Webb's first husband was rickettsiologist Bennett Elisberg. Her second husband was virologist Karl Johnson. She had two sons.

== Selected publications ==

- Cohen, Robert; O'Connor, Robert E.; Townsend, Thomas E.; Webb, Patricia Ann; McKey, Robert W. (1953-07-01). "Western equine encephalomyelitis: Clinical observations in infants and children". The Journal of Pediatrics. 43 (1): 26–34.
- Webb, Patricia Ann (1965-09-01). "Properties of Machupo Virus". The American Journal of Tropical Medicine and Hygiene. 14 (5): 799–802.
- Murphy, Frederick A.; Webb, Patricia A.; Johnson, Karl M.; Whitfield, Sylvia G.; Chappell, W. Adrian (1970-10-01). "Arenoviruses in Vero Cells: Ultrastructural Studies". Journal of Virology. 6 (4): 507–518.
- PETERS, C. J.; KUEHNE, R. W.; MERCADO, R. R.; LE BOW, R. H.; SPERTZEL, R. O.; WEBB, P. A. (1974-06-01). "HEMORRHAGIC FEVER IN COCHABAMBA, BOLIVIA, 1971". American Journal of Epidemiology. 99 (6): 425–433.
- Pfau, C. J.; Bergold, G. H.; Casals, J.; Johnson, K. M.; Murphy, F. A.; Pedersen, I. R.; Rawls, W. E.; Rowe, W. P.; Webb, P. A.; Weissenbacher, M. C. (1974). "Arenaviruses". Intervirology. 4 (4): 207–213.
- Wulff, Herta; Lange, James V.; Webb, Patricia A. (1978). "Interrelationships Among Arenaviruses Measured by Indirect Immunofluorescence". Intervirology. 9 (6): 344–350.
- Heymann, D. L.; Weisfeld, J. S.; Webb, P. A.; Johnson, K. M.; Cairns, T.; Berquist, H. (1980-09-01). "Ebola Hemorrhagic Fever: Tandala, Zaire, 1977–1978". The Journal of Infectious Diseases. 142 (3): 372–376.
- McCormick, Joseph B.; King, Isabel J.; Webb, Patricia A.; Scribner, Curtis L.; Craven, Robert B.; Johnson, Karl M.; Elliott, Luanne H.; Belmont-Williams, Rose (1986-01-02). "Lassa Fever". New England Journal of Medicine. 314 (1): 20–26.
- Webb, Patricia Ann; Holbrook, Frederick R. (1988). "Chapter 47: Vesicular Stomatitis". The Arboviruses: Epidemiology and Ecology. CRC Press.

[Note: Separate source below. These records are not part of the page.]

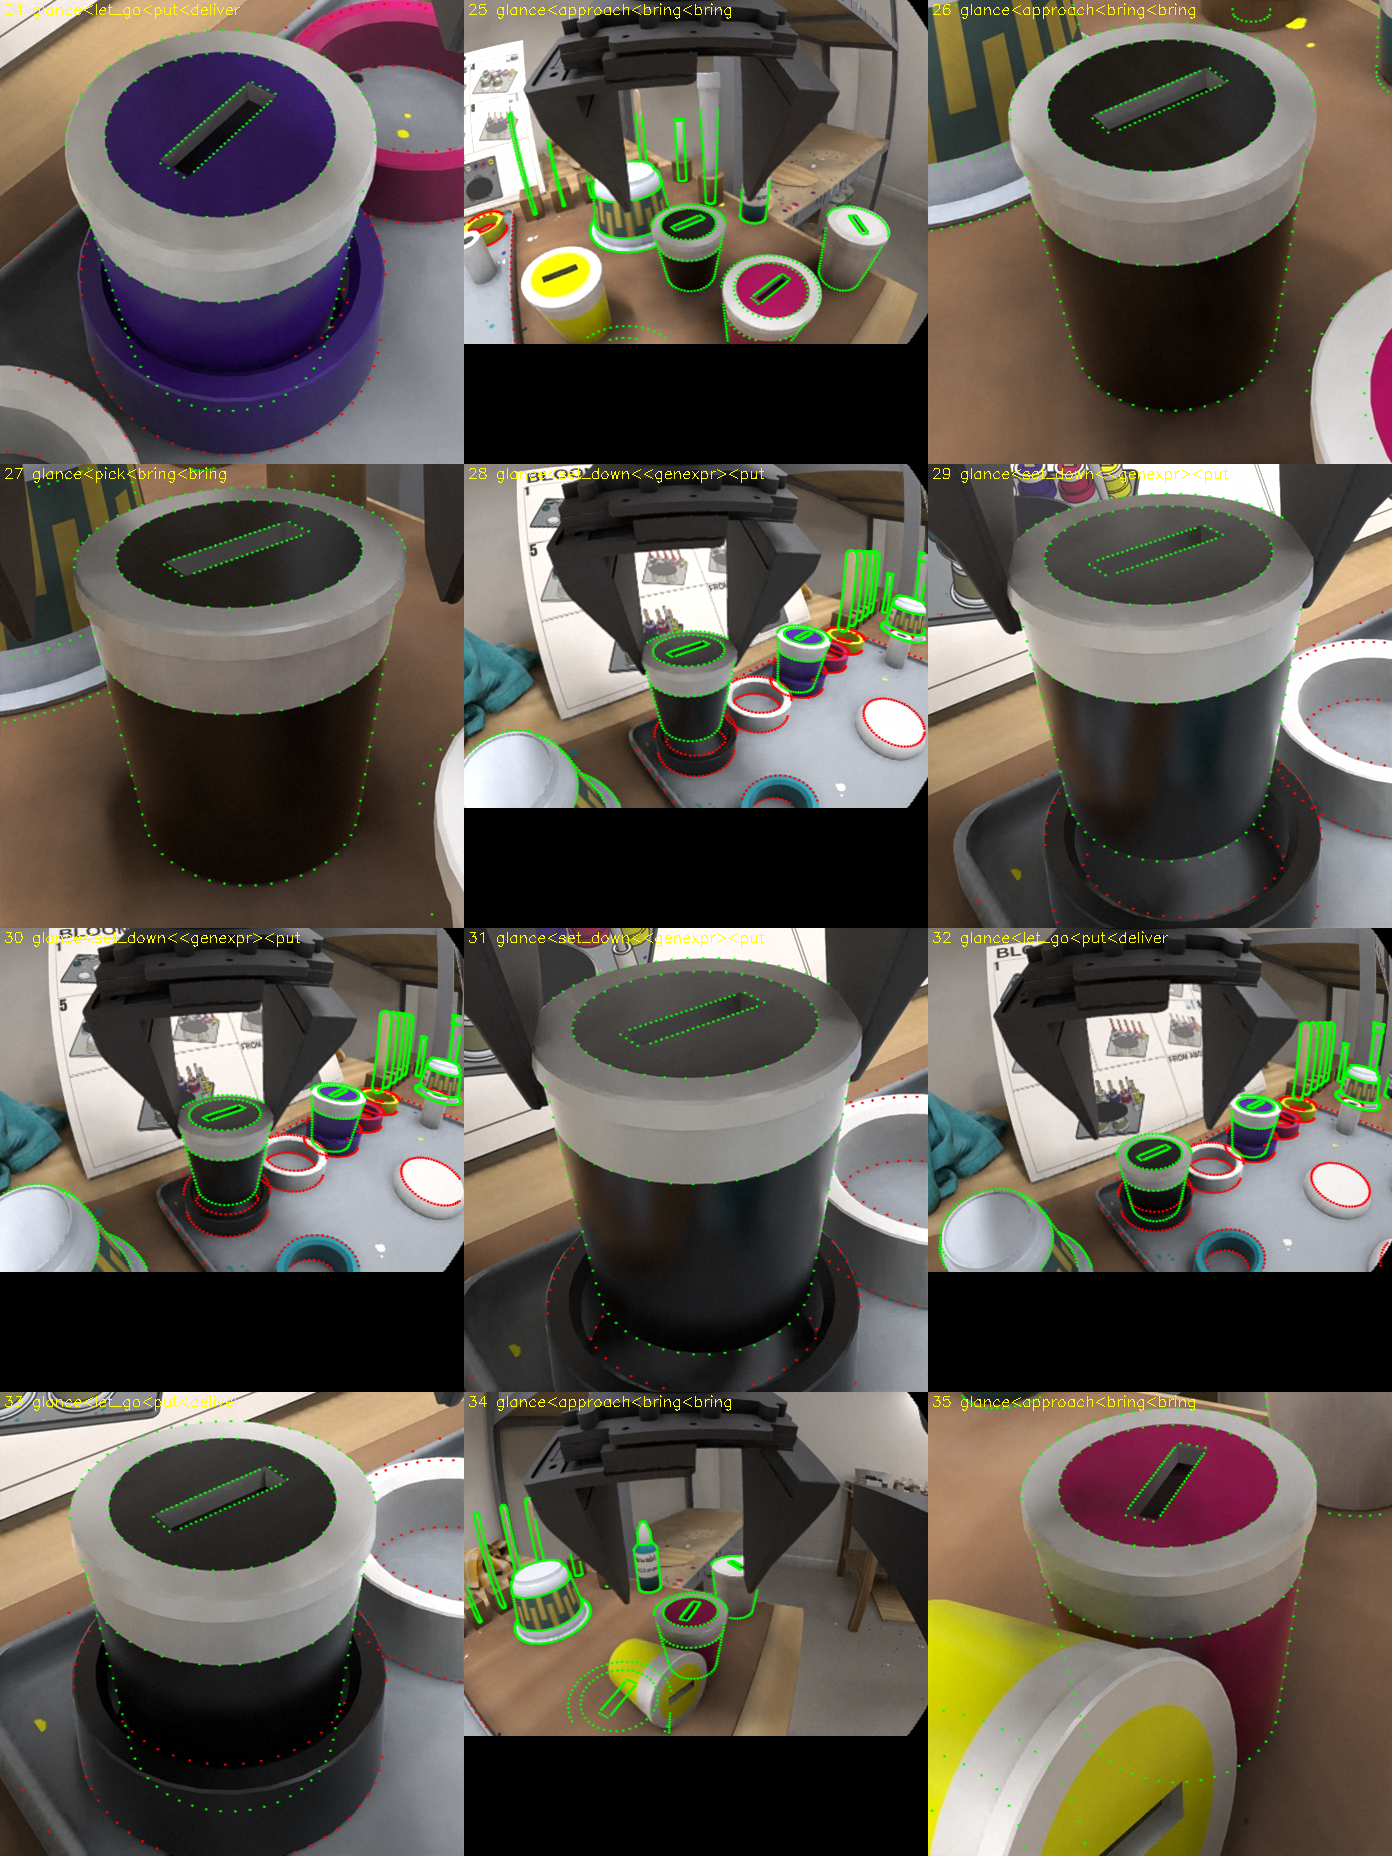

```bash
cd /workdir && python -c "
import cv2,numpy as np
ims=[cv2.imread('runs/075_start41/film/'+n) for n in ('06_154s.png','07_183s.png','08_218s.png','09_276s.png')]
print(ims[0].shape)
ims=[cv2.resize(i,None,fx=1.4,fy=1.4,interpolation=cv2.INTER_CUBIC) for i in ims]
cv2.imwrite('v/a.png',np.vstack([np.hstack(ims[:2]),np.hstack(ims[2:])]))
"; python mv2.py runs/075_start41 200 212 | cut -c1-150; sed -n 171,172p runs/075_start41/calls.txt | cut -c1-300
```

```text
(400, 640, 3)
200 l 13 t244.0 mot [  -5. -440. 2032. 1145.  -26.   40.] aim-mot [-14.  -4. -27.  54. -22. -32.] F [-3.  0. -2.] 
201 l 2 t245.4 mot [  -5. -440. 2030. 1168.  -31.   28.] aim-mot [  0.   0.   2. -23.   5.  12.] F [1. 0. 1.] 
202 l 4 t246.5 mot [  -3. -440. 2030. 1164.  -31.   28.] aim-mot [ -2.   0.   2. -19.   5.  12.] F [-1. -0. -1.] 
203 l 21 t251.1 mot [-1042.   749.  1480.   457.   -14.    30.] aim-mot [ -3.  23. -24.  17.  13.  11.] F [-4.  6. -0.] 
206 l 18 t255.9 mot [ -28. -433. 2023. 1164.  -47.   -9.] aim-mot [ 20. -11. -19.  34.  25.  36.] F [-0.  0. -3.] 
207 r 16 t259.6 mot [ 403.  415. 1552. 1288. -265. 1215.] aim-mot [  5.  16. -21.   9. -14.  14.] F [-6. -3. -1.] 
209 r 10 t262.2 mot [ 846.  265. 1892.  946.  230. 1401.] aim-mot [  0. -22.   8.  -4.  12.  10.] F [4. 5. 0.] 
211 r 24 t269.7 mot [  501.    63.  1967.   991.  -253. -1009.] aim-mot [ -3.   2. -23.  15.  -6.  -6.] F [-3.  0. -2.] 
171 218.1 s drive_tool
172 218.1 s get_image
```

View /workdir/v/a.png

- Breman, Joel G.; Johnson, Karl M.; van der Groen, Guido; Robbins, C. Brian; Szczeniowski, Mark V.; Ruti, Kalisa; Webb, Patricia A.; Meier, Florian; Heymann, David L.; Ebola Virus Study Teams (1999-02-01). "A Search for Ebola Virus in Animals in the Democratic Republic of the Congo and Cameroon: Ecologic, Virologic, and Serologic Surveys, 1979–1980". The Journal of Infectious Diseases. 179 (Supplement_1): S139–S147.